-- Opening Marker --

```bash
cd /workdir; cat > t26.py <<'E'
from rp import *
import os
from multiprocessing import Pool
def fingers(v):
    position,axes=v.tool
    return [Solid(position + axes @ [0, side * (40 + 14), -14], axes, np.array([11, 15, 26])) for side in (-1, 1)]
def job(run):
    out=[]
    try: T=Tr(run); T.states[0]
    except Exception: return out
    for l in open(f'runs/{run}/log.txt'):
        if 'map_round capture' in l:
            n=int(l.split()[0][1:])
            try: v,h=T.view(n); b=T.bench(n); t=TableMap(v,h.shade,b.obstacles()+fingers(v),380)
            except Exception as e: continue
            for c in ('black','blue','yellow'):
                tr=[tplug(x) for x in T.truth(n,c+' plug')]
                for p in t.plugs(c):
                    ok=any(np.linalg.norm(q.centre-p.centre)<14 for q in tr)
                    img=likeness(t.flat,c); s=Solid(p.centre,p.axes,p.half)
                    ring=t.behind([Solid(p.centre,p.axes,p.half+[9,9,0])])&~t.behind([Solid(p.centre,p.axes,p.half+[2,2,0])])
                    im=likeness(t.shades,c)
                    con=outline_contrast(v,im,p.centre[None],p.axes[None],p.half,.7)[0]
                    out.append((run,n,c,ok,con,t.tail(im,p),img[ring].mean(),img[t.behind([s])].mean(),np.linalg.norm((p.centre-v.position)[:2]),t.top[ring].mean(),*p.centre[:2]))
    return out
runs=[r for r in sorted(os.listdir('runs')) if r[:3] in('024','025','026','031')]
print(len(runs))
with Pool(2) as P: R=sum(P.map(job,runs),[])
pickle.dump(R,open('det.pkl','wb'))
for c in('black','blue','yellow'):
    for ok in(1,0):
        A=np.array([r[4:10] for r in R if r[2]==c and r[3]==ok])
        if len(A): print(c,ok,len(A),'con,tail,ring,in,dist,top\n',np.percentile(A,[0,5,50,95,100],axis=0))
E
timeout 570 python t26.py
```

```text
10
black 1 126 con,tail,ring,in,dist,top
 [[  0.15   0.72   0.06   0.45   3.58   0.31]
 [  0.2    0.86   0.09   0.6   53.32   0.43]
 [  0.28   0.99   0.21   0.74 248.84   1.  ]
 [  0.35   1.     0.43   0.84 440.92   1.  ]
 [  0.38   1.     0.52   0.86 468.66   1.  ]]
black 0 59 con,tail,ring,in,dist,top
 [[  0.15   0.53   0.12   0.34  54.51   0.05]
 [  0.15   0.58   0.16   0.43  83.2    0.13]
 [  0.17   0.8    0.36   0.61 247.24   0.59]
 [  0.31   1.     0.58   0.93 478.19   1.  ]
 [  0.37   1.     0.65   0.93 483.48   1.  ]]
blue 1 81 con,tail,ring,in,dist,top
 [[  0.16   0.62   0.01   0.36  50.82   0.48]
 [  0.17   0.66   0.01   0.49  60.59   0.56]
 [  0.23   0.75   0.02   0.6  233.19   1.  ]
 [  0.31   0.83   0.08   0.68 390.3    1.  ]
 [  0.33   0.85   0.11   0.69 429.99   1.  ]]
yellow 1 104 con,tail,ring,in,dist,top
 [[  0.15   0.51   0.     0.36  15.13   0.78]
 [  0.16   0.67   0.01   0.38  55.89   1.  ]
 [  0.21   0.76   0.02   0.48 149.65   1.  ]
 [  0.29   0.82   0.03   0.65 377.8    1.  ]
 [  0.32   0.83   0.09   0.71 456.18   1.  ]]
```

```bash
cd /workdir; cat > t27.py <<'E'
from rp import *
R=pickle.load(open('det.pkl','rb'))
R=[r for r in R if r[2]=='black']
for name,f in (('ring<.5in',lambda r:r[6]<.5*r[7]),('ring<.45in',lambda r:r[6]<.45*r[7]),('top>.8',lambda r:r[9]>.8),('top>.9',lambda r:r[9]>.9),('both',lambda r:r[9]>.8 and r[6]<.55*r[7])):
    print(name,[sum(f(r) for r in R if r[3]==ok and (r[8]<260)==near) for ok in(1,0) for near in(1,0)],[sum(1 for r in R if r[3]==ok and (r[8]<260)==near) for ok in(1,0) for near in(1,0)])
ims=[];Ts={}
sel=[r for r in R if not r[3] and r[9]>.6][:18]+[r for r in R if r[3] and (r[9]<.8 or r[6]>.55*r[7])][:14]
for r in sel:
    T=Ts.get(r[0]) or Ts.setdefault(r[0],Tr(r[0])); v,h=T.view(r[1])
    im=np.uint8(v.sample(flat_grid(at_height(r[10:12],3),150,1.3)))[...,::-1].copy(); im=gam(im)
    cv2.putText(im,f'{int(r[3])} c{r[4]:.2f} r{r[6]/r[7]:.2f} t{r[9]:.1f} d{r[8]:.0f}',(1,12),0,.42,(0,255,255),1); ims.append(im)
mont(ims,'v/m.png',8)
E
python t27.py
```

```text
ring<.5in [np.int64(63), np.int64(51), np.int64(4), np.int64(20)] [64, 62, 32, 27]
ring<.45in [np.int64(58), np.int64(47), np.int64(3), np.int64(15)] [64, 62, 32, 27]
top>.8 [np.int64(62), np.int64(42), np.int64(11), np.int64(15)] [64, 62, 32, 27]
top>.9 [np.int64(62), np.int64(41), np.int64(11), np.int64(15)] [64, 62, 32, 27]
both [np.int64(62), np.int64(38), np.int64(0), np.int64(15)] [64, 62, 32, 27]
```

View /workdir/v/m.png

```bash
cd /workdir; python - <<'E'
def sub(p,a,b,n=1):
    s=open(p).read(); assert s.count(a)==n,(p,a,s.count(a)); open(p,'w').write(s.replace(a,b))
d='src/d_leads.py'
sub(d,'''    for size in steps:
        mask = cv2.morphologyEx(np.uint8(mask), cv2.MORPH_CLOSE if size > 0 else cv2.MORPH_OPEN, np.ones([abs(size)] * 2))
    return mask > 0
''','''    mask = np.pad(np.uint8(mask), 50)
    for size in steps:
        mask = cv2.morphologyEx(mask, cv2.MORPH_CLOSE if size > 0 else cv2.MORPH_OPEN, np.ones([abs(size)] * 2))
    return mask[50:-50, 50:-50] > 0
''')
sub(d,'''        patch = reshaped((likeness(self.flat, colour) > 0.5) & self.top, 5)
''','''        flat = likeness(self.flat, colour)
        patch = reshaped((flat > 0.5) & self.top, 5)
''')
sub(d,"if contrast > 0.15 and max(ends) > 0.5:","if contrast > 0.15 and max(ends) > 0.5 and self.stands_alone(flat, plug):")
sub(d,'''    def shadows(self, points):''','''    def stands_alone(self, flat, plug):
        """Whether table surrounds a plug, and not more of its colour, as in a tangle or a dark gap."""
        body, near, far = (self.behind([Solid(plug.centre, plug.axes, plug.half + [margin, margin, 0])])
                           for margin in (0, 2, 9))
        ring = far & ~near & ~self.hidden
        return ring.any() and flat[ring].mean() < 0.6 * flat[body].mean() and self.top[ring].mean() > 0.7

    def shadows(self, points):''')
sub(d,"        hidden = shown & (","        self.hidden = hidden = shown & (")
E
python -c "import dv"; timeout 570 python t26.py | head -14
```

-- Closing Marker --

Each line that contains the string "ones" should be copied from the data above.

        mask = cv2.morphologyEx(np.uint8(mask), cv2.MORPH_CLOSE if size > 0 else cv2.MORPH_OPEN, np.ones([abs(size)] * 2))
        mask = cv2.morphologyEx(mask, cv2.MORPH_CLOSE if size > 0 else cv2.MORPH_OPEN, np.ones([abs(size)] * 2))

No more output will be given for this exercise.